The Sergeant did not respond. He and his officer rode at the head of their squadron, and were thus at the very tip of the advancing French army. In truth the Sergeant was not really listening to the Lieutenant’s enthusiastic explanation; instead he was partly anticipating the Belgian girls and partly worrying when this headlong advance would run into the enemy picquets. Surely the British and Prussians had not fled?

The Lieutenant was somewhat piqued by his Sergeant’s apparent lack of interest in phrenology, though the Sergeant’s low and scowling brow ridge undoubtedly betrayed the scientific reason for his inability to accept new ideas. The Lieutenant nevertheless persisted in trying to enlighten the veteran soldier. “They’ve done studies on the criminal classes in Paris, Sergeant, and have discovered a remarkable correlation between — „

The remarkable correlation remained a mystery, because the hedgerow thirty yards ahead of the two horsemen exploded with musket-fire and the Lieutenant’s horse collapsed, shot in the chest. The horse screamed. Blood frothed at its teeth as it lashed frantically with its hooves. The Lieutenant, thrown from the saddle, was kicked in the pelvis by a thrashing hoof. He screamed as loudly as his horse that was now blocking the high road with its flailing death throes. The astonished Dragoons could hear the enemy ramrods rattling in their musket barrels. The Sergeant looked back at the troopers. “One of you kill that bloody horse!”

More shots hammered from the hedge. The ambushers were good. They had allowed the French horsemen to come very close before they opened fire. The Dragoons sheathed their long swords and drew their carbines, but their aim from horseback was uncertain and the short-barrelled carbine was a weapon of notorious inaccuracy. The Lieutenant’s horse still lashed and kicked on the road. The Sergeant was shouting for his men to advance. A trumpet called behind, ordering another troop to file right into a field of growing wheat.
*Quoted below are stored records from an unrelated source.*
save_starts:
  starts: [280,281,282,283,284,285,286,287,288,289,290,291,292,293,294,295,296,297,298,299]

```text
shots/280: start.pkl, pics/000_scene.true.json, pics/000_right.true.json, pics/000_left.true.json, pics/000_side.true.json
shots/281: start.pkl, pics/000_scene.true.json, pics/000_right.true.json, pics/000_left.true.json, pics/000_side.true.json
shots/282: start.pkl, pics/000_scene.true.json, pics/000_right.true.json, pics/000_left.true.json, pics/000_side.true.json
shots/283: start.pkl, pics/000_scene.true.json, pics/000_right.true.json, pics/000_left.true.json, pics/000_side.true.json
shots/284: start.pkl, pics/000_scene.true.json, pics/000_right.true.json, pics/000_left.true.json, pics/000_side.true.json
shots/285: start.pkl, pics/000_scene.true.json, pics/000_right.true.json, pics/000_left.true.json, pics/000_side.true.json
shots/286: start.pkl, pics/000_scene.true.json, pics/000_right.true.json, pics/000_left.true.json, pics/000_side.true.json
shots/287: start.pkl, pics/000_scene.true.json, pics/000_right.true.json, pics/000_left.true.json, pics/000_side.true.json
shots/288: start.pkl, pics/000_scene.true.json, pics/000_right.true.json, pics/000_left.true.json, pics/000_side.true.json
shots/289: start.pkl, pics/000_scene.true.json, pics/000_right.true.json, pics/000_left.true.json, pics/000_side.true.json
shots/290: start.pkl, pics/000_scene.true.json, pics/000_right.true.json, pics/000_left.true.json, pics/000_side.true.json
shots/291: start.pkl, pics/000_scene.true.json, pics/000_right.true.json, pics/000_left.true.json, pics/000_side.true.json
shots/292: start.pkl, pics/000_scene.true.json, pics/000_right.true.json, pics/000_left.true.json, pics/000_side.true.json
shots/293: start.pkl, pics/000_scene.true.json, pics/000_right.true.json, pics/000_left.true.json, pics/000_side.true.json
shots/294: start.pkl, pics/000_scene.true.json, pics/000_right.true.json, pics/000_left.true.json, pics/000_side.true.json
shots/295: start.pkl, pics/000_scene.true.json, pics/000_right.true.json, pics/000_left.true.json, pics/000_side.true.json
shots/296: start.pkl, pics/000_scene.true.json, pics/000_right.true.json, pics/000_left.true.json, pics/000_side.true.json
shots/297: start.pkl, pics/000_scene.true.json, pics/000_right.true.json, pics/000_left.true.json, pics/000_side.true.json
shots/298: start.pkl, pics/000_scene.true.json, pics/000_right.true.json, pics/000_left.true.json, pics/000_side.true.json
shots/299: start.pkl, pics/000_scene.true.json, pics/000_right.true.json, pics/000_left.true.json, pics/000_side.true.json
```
A trooper shot the Lieutenant’s horse, leaning from his saddle to put the bullet plumb into the beast’s skull. Another horse fell, this one with a leg bone shattered by a musket-ball. A Dragoon was lying in the ditch, his helmet fallen into a nettle patch. Horses crashed past the wounded Lieutenant, their hooves spurting mud and road-flints into the air. The Sergeant’s long sword shone silver.

More shots, but this time the gouts of white smoke were scattered more thinly along the hedgerow. “They’re retreating, sir!” the Sergeant shouted to an officer far behind him, then, not waiting for any orders, spurred his horse forward. “Charge!”

The French Dragoons swept past the line of the hedge. They could see no enemy in the long-shadowed landscape, but they knew the ambushers had to be close. The Sergeant, suspecting that the enemy infantry was hiding in the mist-skeined wheat field, turned his horse off the lane, forced it through a ditch and so up into the wheat. He saw movement at the far side of the field, close by a dark-leafed wood. The movement resolved into men running towards the trees. The men wore dark blue uniform coats and had black shakos with silver rims. Prussian infantry. “There they are!” The Sergeant pointed at the enemy with his sword. “After the bastards!”

Thirty Dragoons followed the Sergeant. They thrust their carbines into the bucket holsters on their saddles and dragged out their long straight-bladed swords. Prussian muskets pricked flame from the wood’s edge, but the shooting was at too long a range and only one French horse tumbled into the wheat. The remaining Dragoons swept on. The enemy picquet that had ambushed the French vanguard was hurrying to the shelter of the wood, but some of them had left their retreat too late and the Dragoons caught them. The Sergeant galloped past a man and cut back with a savage slash of his sword.